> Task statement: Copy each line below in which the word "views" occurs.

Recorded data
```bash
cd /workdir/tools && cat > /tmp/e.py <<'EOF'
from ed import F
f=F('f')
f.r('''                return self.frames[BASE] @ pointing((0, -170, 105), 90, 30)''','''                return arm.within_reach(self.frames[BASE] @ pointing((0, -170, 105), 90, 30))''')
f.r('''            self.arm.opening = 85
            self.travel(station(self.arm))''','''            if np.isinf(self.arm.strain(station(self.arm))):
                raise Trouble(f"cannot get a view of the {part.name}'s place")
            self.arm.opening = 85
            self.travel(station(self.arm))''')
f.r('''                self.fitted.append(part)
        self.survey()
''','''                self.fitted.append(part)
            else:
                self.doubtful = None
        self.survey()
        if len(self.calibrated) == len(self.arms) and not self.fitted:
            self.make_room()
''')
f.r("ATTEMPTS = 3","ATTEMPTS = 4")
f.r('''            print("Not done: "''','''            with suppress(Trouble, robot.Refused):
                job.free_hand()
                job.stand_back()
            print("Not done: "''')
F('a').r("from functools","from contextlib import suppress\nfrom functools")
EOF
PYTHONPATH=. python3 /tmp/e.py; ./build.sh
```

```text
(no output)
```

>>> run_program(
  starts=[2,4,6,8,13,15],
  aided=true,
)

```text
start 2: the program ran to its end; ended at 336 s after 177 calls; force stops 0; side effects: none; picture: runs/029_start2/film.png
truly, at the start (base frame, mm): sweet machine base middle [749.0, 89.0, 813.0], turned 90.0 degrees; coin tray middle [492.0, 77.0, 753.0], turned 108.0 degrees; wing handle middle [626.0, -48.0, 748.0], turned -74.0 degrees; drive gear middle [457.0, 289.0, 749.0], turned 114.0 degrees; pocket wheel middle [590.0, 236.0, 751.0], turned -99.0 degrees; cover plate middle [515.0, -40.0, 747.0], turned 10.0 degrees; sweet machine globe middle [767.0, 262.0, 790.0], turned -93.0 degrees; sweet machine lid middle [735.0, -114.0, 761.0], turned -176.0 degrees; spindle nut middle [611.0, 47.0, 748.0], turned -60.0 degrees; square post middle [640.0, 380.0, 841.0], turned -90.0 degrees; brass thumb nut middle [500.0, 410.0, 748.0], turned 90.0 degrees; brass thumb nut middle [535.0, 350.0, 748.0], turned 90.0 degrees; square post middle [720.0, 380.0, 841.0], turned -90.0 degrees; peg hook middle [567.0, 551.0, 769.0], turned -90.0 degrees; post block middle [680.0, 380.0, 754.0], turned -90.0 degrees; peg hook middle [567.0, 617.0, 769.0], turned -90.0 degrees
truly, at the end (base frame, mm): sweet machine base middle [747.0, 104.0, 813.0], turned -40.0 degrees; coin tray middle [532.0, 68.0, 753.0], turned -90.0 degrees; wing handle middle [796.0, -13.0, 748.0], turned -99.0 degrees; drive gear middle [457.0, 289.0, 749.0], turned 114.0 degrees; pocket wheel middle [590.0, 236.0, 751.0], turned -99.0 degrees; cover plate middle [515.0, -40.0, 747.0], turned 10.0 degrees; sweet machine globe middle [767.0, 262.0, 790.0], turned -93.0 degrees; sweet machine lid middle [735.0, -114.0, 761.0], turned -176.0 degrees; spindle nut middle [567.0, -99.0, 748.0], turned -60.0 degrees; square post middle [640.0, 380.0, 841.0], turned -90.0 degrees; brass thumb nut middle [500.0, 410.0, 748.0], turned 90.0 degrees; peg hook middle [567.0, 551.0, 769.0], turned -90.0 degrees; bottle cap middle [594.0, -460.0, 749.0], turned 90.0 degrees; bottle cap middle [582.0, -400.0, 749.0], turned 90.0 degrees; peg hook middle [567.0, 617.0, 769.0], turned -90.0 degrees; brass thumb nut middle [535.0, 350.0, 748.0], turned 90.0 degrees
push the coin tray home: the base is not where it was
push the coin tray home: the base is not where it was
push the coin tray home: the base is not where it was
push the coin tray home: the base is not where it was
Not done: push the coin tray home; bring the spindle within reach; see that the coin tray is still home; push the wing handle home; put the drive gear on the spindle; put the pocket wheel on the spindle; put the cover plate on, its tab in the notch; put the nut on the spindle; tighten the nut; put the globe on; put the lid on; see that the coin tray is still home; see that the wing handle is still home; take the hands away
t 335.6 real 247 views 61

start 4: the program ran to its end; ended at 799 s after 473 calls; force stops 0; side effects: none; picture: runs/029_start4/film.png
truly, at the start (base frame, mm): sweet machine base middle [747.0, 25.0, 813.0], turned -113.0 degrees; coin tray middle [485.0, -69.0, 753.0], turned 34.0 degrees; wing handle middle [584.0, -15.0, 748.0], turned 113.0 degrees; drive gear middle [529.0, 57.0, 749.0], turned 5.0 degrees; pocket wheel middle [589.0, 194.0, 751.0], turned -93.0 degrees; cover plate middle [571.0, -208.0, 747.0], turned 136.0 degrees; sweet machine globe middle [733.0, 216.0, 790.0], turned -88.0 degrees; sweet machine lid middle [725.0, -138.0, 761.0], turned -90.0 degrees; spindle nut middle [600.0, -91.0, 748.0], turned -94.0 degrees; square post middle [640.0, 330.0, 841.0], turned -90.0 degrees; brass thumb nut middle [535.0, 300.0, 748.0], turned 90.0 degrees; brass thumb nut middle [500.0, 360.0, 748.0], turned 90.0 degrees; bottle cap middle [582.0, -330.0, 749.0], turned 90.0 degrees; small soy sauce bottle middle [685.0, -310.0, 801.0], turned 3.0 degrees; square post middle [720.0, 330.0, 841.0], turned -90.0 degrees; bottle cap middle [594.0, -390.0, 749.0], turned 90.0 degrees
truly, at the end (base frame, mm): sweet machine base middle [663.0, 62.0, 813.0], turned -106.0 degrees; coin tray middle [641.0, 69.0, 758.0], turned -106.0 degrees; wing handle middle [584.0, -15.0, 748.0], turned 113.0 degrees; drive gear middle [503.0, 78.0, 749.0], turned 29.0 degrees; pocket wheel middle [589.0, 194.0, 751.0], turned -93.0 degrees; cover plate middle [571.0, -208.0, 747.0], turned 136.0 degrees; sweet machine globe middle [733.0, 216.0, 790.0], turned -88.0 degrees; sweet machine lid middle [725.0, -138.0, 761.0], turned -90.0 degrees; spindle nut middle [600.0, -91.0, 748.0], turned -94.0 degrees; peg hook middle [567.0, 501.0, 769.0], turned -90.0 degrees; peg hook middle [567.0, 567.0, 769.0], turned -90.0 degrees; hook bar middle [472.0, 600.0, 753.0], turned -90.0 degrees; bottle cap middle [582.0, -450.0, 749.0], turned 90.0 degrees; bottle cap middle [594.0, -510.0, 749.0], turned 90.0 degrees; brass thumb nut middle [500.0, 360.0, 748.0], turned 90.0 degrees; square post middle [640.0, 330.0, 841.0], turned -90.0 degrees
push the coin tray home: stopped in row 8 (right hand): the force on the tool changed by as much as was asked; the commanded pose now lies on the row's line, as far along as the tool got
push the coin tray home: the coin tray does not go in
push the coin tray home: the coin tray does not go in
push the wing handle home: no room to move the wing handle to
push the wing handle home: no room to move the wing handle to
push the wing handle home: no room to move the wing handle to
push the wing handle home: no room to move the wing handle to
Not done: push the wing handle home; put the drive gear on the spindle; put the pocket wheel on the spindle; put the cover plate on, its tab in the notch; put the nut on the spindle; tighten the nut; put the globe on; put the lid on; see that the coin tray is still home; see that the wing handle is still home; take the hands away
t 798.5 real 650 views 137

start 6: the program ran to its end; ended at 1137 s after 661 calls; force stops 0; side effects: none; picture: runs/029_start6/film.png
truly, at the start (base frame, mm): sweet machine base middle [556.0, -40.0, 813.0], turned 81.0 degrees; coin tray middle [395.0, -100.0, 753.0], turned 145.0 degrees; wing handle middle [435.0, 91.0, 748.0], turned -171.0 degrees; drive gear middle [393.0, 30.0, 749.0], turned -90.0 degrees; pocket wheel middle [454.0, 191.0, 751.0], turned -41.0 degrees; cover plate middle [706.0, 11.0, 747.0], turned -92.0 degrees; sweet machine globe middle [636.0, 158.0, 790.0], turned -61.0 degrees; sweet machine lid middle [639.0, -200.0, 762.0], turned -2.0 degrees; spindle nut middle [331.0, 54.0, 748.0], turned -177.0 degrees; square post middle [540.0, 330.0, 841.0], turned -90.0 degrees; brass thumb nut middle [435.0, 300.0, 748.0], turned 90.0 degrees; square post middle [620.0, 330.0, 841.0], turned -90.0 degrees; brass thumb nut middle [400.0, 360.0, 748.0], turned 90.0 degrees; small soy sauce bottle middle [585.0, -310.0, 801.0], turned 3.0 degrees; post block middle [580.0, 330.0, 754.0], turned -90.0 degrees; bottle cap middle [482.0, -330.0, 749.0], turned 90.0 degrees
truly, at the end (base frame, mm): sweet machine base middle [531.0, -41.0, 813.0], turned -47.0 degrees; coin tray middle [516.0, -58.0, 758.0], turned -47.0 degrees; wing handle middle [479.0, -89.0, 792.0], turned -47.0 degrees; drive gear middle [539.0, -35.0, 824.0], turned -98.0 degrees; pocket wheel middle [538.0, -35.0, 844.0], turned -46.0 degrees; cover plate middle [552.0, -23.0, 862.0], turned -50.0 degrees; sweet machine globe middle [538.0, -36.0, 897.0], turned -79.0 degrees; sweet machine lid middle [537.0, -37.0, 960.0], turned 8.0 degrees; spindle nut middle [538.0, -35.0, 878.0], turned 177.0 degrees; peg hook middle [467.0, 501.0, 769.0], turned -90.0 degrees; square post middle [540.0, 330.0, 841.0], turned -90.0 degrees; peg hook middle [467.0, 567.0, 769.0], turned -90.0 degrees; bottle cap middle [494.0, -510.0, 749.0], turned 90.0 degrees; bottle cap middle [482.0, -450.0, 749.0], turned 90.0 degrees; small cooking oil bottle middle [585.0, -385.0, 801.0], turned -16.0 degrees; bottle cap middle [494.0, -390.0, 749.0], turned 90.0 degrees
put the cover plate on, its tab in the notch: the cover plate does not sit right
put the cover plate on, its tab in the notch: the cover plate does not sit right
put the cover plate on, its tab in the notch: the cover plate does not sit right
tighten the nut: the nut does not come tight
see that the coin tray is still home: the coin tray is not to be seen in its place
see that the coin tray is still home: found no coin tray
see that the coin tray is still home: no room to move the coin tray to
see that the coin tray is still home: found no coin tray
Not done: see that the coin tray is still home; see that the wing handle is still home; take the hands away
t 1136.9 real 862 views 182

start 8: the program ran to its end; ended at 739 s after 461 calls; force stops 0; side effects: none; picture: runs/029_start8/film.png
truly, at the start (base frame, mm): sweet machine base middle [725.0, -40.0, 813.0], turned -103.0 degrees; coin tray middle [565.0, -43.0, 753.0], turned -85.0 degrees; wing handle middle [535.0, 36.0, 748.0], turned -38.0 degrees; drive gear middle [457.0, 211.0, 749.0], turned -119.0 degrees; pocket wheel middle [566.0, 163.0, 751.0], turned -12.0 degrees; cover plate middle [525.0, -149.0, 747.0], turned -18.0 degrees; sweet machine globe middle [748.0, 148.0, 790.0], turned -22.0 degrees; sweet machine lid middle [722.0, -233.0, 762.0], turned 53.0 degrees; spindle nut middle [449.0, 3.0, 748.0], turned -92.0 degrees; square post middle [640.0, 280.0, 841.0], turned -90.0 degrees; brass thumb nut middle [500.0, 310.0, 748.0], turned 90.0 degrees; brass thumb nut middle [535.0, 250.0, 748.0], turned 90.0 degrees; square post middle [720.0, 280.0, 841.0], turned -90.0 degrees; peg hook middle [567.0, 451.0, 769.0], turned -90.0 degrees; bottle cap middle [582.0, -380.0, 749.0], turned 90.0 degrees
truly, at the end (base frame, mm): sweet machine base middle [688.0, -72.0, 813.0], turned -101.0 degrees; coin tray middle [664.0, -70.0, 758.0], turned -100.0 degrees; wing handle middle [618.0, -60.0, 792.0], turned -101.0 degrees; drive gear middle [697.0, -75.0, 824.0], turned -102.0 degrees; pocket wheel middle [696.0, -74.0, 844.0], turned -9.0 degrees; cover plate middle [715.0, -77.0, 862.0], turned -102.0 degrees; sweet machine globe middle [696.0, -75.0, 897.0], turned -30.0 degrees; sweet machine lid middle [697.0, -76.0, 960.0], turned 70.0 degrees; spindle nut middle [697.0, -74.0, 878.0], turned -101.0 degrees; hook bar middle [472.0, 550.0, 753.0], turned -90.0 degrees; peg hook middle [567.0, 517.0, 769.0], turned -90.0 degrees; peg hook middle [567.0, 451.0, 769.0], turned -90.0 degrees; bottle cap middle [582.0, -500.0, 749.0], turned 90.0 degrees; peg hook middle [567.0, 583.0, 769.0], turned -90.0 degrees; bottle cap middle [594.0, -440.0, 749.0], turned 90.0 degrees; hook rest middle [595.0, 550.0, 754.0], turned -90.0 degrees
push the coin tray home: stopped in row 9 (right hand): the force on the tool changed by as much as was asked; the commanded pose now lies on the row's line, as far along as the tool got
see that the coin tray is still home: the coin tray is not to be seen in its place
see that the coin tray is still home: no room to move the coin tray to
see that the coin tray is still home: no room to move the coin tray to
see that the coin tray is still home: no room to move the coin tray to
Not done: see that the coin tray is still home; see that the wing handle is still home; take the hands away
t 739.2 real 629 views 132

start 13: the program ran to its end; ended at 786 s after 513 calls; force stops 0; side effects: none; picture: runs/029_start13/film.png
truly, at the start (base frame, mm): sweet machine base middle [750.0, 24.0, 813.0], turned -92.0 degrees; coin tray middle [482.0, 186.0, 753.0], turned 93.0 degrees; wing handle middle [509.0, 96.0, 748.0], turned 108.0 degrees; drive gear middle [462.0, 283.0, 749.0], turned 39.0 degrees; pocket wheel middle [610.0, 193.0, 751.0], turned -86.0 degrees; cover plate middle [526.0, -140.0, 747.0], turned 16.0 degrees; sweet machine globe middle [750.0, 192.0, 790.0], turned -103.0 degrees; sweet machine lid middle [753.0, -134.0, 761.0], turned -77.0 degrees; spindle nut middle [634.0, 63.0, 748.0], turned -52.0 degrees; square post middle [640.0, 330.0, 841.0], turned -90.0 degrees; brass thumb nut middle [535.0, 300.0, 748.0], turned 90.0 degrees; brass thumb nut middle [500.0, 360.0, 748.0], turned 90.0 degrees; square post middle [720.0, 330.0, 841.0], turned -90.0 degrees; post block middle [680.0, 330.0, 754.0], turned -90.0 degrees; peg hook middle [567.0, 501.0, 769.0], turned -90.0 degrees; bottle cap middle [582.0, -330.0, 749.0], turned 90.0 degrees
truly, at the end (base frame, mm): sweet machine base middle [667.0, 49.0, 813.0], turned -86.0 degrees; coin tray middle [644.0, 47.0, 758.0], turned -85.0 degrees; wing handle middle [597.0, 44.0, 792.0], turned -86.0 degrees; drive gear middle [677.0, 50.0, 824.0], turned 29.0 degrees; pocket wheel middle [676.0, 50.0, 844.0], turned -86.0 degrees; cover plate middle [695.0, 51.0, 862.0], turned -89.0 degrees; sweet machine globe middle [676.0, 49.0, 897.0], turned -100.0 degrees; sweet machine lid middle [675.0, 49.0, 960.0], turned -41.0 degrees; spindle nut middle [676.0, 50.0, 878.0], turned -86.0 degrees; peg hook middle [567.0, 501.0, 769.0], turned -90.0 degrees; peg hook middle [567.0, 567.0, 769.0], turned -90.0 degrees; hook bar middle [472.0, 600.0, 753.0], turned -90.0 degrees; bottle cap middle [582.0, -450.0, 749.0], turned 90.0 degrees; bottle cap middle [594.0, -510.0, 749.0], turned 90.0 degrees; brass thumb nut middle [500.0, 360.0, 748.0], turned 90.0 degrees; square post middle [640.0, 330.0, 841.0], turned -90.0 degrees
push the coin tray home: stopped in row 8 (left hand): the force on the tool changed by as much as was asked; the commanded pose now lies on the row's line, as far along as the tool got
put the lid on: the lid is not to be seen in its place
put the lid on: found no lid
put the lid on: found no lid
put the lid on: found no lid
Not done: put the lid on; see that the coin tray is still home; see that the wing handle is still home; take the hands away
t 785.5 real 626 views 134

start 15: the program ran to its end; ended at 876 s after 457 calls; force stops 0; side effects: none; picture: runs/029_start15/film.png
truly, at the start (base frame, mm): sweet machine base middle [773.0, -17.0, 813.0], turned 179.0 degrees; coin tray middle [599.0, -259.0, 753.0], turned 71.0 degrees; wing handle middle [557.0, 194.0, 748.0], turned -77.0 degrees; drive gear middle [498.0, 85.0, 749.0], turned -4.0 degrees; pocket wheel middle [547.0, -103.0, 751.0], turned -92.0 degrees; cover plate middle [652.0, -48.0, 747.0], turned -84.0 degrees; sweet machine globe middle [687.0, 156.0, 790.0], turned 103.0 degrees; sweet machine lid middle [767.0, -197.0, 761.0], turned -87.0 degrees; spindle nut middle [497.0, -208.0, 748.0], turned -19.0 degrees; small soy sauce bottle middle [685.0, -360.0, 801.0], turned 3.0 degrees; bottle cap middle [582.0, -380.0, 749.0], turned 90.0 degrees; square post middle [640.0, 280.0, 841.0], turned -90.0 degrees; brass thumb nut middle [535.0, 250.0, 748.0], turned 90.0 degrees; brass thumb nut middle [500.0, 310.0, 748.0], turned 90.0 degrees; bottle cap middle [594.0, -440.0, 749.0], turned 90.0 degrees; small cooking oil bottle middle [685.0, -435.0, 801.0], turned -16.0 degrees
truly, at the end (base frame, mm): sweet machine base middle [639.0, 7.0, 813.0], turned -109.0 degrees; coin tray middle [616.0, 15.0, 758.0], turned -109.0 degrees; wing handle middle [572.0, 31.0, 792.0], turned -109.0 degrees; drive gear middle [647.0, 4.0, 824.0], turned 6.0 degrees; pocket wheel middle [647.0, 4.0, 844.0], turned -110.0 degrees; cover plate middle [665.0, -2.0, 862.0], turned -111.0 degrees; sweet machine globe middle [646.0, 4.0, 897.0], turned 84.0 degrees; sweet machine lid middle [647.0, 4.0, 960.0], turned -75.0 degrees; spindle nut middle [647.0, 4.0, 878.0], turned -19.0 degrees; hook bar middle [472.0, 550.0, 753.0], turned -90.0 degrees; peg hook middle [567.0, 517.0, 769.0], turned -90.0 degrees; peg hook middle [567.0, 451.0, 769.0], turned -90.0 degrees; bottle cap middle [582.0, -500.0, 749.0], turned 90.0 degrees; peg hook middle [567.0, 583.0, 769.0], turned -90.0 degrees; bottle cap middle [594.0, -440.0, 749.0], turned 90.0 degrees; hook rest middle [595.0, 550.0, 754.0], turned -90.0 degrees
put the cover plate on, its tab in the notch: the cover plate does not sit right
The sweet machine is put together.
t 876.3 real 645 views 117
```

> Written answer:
t 335.6 real 247 views 61
t 798.5 real 650 views 137
t 1136.9 real 862 views 182
t 739.2 real 629 views 132
t 785.5 real 626 views 134
t 876.3 real 645 views 117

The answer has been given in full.